Although the program is varied in direction, it is wholly centered around a theme of humility, and nowhere more so than in the opening Nunc dimittis (2001). Its setting of Luke 2:29-32 tells the story of Simeon, who holds the baby Jesus in his arms, knowing that God’s promise to see Christ revealed before his death has been fulfilled. What begins as an intimate supplication, however, turns into a vast theological chordscape of meditations on the openness of God’s grace freely given to all. What is so striking about the voices is not only the shapes through which Pärt guides them in the score but also the depth of power in their fragility. When alone, they waver ever so slightly; when aligned with others, they fix their gazes heavenward.
O Holy Father Nicholas (2021), taken from the Orthodox Prayer Book, was written for the opening of St. Nicholas Greek Orthodox Church and National Shrine at Ground Zero in New York City. Like the Bible itself, its covers grow worn with time; words wear off from handling yet remain unchanged, living and without contradiction. In seeking intercession, the choir allows the light of forgiveness to shine upon human depravity. The singing walks two distinct paths, each passing through like a pilgrim to destinations promised yet unseen. Such tensions reveal the shape of our sin, beautiful from a distance but gnarled and festering at close inspection. This contrast is a sobering one that places life at the center of an infinitely complex structure, of which belief lays the cornerstones.
Each of the Sieben Magnificat-Antiphonen (1988), recently heard arranged for strings on Tractus, speaks to a different manifestation of Christ. From the tender “O Weisheit” (O Wisdom) to the highs of “O Schlüssel Davids” (O Key of David), a full range of vocal and incarnational possibilities is examined through the lens of sound. Buried among them is “O König aller Volker” (O King of All the People), in which rhythmic circles reveal caesurae for glory to slip through like a quiet legion of angels. The stepwise movements that characterized the Nunc dimittis are to be found here in denser but no less translucent configurations.
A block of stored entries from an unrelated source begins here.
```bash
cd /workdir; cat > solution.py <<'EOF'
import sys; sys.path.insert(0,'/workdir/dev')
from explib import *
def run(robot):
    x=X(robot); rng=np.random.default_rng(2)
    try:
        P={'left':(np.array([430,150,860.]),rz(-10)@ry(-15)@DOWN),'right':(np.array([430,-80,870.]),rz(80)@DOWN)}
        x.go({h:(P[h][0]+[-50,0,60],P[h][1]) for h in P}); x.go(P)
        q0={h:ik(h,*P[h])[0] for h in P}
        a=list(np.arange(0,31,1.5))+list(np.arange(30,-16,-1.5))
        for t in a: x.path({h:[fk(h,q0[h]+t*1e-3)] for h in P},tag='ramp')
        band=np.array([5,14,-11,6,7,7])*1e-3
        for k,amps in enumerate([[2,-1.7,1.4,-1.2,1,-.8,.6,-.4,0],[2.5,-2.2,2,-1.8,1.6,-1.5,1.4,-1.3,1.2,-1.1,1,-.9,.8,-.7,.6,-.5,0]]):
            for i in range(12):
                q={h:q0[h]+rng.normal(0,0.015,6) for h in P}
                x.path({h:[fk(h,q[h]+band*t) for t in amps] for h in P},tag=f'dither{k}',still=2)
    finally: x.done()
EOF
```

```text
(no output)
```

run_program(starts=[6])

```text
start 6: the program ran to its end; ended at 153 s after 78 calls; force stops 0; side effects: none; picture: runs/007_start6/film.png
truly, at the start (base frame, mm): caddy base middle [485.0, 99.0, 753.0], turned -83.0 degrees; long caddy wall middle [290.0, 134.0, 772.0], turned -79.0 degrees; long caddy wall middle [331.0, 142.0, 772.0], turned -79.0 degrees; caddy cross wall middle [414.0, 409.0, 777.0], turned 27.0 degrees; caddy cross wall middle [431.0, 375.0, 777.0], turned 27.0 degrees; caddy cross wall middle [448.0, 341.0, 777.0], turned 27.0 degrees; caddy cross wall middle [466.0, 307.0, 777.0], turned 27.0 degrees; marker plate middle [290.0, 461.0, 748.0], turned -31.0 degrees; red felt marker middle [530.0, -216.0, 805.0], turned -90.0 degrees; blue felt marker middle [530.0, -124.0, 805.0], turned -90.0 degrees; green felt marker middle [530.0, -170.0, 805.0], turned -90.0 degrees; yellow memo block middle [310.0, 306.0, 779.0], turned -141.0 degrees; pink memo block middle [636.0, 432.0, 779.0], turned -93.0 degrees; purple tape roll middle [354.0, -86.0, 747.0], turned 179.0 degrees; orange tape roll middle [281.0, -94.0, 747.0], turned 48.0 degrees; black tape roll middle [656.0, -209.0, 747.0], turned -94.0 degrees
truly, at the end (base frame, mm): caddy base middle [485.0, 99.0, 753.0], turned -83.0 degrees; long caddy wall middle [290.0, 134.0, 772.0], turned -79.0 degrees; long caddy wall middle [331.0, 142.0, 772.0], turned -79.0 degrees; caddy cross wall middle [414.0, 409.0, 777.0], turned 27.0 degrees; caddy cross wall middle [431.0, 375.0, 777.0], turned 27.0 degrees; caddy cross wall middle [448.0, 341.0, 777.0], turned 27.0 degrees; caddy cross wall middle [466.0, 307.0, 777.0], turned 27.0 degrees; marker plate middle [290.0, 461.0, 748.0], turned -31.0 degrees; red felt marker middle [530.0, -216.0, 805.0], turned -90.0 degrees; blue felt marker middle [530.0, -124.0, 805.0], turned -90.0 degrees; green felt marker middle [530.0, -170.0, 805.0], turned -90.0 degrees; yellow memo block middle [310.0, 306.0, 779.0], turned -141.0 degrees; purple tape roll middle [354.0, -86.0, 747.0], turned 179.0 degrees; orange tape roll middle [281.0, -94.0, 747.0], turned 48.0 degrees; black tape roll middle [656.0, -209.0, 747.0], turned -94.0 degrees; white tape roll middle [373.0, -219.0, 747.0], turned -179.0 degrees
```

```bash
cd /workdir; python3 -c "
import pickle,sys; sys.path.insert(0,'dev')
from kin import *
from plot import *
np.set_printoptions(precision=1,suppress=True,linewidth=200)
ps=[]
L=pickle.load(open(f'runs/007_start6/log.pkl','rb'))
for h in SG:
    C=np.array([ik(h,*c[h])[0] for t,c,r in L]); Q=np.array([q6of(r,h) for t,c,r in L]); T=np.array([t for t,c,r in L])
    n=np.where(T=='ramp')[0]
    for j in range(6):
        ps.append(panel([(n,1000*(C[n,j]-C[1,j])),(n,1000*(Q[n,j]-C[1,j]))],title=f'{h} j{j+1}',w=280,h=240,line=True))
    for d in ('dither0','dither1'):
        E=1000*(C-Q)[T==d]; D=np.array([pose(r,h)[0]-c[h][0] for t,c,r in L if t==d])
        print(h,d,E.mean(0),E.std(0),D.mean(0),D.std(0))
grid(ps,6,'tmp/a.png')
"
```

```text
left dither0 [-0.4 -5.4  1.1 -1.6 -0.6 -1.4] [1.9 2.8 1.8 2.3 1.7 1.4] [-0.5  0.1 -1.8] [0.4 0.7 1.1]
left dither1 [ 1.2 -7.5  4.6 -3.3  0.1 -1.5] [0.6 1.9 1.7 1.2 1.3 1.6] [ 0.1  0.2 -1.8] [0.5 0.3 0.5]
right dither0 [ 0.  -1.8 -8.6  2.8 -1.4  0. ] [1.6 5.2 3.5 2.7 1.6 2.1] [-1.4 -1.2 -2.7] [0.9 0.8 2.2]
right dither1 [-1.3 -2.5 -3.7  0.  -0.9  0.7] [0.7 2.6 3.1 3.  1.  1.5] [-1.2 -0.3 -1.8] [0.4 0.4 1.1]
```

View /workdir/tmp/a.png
Für Jan van Eyck (2019) is a rendering of the liturgical Agnus Dei (Lamb of God) based on the same section of the Berliner Messe and written for the restoration of the altarpiece of the van Eyck brothers’ Adoration of the Mystic Lamb, which was reopened in the Ghent Cathedral. Accompanied by Ene Salumäe on organ, it allows us a spell of awe before the magnitude of Christ’s sacrifice. So begins a sequence of shorter yet no less rich works that continues with Kleine Litanei (2015), which pays respect to Irish Benedictine monk, theologian, and philosopher St. Virgil (c. 700-784). Its fragments of traditional prayers shift between harmony and dissonance, evoking the tension of seeking spiritual comfort in a secular world. Last is the album’s title composition, And I heard a voice… (2017). It is, so far, the only Scripture that Pärt has set in his mother tongue. Based on Revelation 14:13, it concludes appropriately on an eschatological note, where the promise of eternal rest—a life without pain and suffering—is offered amid the wrath of the end times, leaving us with a most undefiled sense of hope.
Faith is not determined by the strength of one’s convictions but rather by the truth and integrity of what it worships. We can assert all the faith in the world in thin ice, but it will inevitably crumble beneath our feet. By the same token, we can have little faith in thick ice, and it will hold as we make our way safely across. Much of that truth comes alive in this music. As Christ says in Luke 17:6, “If ye had faith as a grain of mustard seed, ye might say unto this sycamine tree, Be thou plucked up by the root, and be thou planted in the sea; and it should obey you.” Let these choral works each be a mustard seed waiting to be watered by the listener’s tender regard.